To those of you who are looking forward to moving to California once murdering gays becomes legal here, the best advice for you is, don't rent that U-Haul yet. While it only costs $200 to file a proposition here, the next step is collecting 365,000 signatures to get it on the ballot and instead of hanging out in front of the supermarket annoying shoppers by asking if they are registered voters, Matthew McLaughlin, the author of the measure, is apparently now hiding under his bed, because he has suddenly realized that he has really browned off a lot of people. Californians value their gay citizens, knowing that it is on account of them that we have the nicest flower arrangements (imagine how crappy the Rose Bowl Parade would look if straight guys had to decorate those floats) and movie sets in all of the fifty states. Also, gay people invented gentrification, which we need to maintain our inflated real estate values.
So unless 365,000 people crawl under there with him with pens in their hands, Mr. McLaughlin is never going to get enough signatures for people to actually vote to kill gays, so if you really hate homosexuals, your best bet is still moving to Indiana and refusing to bake them cakes.
But the worst thing about this controversy is that the pols in Sacramento are considering raising the cost of originating a proposition from the current bargain-basement 200 bucks to $8000. This means all kinds of semi-lucid ideas are going to be priced out of the market, so before they do, let's act now. Here are the TOP TEN DUMB BALLOT INITIATIVES FOR CALIFORNIA:
10. PROPOSED--"SPIRITUAL BUT NOT RELIGIOUS" BE DECLARED OFFICIAL STATE RELIGION. The wine you drink and the weed you smoke before walking saucer-eyed by the ocean or blubbering about the majesty of the redwoods will be deductible from your state income tax.
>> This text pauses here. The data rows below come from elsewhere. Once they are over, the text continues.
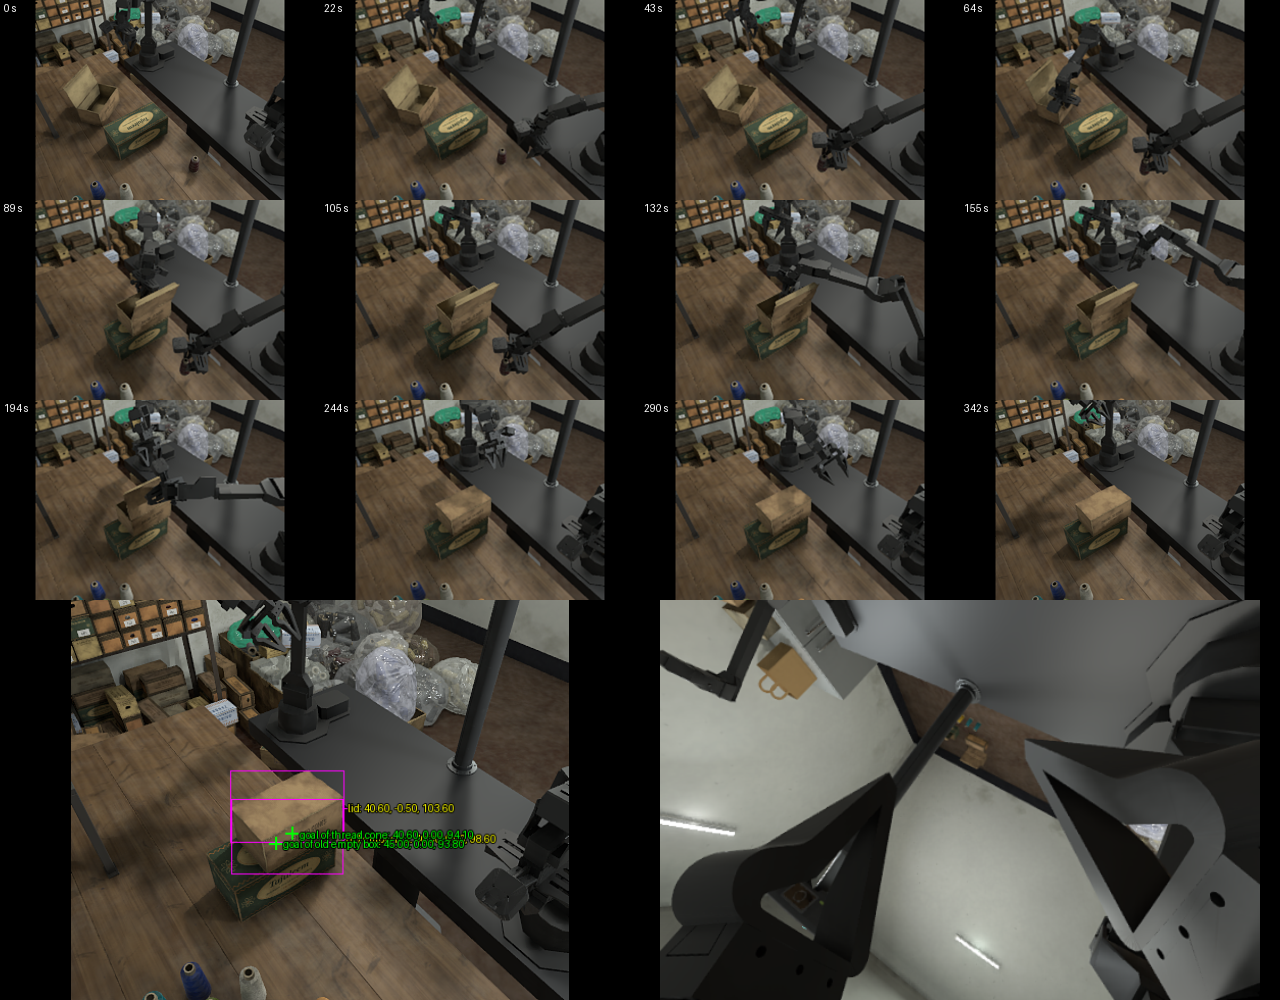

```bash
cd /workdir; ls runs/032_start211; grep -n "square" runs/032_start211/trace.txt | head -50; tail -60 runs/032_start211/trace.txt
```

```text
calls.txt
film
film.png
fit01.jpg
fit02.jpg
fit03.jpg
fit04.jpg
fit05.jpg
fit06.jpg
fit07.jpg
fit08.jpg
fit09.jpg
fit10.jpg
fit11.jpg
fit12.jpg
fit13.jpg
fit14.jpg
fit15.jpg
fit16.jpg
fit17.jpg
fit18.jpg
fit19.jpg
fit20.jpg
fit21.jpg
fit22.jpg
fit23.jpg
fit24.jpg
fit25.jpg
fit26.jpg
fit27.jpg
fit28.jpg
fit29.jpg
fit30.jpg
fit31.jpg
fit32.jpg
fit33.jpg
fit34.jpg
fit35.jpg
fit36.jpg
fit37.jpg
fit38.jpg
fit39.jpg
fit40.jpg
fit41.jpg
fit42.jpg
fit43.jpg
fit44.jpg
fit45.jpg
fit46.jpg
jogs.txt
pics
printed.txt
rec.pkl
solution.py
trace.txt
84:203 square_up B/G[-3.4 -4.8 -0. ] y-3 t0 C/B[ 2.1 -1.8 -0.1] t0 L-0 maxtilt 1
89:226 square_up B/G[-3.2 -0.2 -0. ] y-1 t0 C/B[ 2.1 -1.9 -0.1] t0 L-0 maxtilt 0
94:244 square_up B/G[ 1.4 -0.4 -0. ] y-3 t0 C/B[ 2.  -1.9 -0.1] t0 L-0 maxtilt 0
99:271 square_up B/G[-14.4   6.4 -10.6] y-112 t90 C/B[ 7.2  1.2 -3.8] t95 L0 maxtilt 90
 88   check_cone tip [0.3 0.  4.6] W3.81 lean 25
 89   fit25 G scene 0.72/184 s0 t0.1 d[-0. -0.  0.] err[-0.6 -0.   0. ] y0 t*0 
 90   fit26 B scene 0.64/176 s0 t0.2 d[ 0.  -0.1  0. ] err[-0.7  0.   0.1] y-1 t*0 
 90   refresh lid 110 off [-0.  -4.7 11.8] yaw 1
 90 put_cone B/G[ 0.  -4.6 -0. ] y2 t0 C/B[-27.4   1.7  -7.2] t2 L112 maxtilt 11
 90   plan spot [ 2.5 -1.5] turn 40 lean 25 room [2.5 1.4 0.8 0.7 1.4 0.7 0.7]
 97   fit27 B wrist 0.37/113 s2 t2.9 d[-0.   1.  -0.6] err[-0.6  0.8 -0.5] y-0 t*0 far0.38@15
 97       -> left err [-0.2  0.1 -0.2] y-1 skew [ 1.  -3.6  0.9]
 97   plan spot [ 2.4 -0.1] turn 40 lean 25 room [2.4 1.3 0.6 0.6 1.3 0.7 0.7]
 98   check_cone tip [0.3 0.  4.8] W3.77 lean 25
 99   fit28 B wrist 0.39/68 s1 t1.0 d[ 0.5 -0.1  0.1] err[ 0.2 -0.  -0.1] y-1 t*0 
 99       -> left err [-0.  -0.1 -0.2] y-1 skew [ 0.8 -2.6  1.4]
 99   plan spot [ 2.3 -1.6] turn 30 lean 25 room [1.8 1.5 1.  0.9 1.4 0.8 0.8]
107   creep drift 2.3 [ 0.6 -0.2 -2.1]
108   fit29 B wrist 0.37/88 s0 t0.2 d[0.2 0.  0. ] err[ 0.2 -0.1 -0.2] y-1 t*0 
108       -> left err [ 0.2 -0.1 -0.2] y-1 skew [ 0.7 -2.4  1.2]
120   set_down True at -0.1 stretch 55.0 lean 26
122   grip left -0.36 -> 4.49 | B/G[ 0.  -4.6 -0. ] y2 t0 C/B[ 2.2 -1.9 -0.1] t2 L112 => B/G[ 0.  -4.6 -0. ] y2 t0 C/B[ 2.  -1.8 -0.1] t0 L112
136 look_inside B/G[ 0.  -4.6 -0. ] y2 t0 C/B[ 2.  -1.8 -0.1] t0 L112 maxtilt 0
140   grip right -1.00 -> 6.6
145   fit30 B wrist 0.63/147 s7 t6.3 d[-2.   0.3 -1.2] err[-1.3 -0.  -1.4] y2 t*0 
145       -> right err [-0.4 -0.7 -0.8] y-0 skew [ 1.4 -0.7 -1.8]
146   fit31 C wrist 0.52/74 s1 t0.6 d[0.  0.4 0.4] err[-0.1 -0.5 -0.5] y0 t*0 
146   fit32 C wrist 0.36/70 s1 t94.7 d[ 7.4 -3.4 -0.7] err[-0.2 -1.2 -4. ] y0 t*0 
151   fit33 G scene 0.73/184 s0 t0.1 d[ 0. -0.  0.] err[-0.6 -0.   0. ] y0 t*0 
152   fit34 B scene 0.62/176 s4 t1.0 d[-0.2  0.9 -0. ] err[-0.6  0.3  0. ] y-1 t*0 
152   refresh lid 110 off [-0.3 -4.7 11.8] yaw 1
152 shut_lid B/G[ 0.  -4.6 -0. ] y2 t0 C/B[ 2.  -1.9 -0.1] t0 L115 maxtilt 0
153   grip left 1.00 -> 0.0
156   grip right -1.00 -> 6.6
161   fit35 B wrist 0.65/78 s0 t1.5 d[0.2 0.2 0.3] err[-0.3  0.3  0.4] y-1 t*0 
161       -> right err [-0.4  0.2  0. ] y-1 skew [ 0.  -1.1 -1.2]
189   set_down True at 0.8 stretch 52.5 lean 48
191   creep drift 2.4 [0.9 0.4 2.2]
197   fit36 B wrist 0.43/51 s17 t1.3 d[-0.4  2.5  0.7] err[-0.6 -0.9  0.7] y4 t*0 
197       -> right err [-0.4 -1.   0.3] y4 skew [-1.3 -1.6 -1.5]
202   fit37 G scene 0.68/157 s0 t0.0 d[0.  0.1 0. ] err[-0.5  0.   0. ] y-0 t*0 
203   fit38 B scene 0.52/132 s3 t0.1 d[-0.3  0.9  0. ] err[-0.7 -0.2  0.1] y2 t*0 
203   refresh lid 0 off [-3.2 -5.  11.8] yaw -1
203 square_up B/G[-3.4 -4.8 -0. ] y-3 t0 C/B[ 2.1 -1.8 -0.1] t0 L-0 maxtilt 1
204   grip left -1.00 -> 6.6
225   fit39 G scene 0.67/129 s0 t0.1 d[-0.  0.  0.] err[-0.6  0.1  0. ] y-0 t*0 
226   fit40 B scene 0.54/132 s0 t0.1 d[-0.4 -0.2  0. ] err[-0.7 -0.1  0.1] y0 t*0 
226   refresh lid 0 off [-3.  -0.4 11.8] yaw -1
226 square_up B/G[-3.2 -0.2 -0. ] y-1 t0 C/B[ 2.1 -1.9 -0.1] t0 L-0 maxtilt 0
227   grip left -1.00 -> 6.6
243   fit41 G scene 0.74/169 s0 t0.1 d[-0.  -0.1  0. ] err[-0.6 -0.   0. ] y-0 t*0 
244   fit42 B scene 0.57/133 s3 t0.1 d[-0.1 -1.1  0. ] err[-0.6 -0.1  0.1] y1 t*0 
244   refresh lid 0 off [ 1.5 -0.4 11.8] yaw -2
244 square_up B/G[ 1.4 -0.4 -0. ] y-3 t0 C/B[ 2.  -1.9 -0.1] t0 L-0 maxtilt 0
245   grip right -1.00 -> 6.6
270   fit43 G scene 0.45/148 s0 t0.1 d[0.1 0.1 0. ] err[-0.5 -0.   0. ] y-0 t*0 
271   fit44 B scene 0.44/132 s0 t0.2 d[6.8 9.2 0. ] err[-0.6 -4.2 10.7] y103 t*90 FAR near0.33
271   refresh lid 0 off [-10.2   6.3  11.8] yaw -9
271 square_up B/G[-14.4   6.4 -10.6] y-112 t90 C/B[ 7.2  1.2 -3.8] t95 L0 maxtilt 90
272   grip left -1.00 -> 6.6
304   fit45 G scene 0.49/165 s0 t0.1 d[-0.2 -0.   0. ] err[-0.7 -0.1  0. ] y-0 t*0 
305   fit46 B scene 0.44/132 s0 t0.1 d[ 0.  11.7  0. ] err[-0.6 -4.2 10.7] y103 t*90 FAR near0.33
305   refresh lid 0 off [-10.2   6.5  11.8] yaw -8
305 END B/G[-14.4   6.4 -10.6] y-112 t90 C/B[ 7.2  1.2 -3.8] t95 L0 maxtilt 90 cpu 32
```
9. PROPOSED—WE FINALLY BUILD THAT BRIDGE TO HAWAII. Because they only let you take one surfboard on a plane, dude.
8. PROPOSED—EVERYONE IN THE STATE IS REQUIRED TO WRITE AT LEAST ONE SCREENPLAY. I mean, this has probably already happened, but let's make it official.
7. PROPOSED—HOV LANES BE OPENED TO VEGANS DRIVING PRIUSES. Sure, it'll never pass, but when it loses by a jillion votes, maybe those self-righteous bastards will finally clue in to how much we hate them.
6. PROPOSED—NO MORE MEDICALLY NECESSARY SURGERY FOR ANGELINA JOLIE. We know some people say it's her karma for stealing Brad Pitt away from Jennifer Aniston, but let's stop whittling away at the girl, huh?
5. PROPOSED—JERRY BROWN GETS TO BE GOVERNOR OVER AND OVER AGAIN UNTIL HE DIES. And everyone in the state is required to address him as the "King in the North."
4. PROPOSED—KATY PERRY BE DECLARED GREATEST SUPER BOWL HALFTIME PERFORMER EVER. Sure, maybe Bob Seger can pull off a lightning-fast costume change as well as she can, but who cares? Also, the Left Shark will be declared the Official State Shark.
3. PROPOSED—ANNEX PORTLAND. They think they're cooler than we are. That'll stop when we own them.
2. PROPOSED—IT WILL BE ILLEGAL TO USE THE WORD "DROUGHT." This initiative is inspired by Florida's refusal to use the words "climate change." Thanks to our beautiful, rugged topography here in the Golden State, no matter how high the ocean rises thanks to global warming, parts of California will definitely remain above water, unlike Florida, most of which is only the height of a tall bar stool above sea level. But we do have our dry spells, which will stop once we refuse to acknowledge them, hopefully.
1. PROPOSED—HAVING EARTHQUAKES IS DEFINITELY BETTER THAN HAVING TORNADOES AND HURRICANES. Because there's no such thing as a moderate tornado. Ever think about it that way?
Well, I'm inspired. Look for me at the supermarket. By the way, are you a registered voter?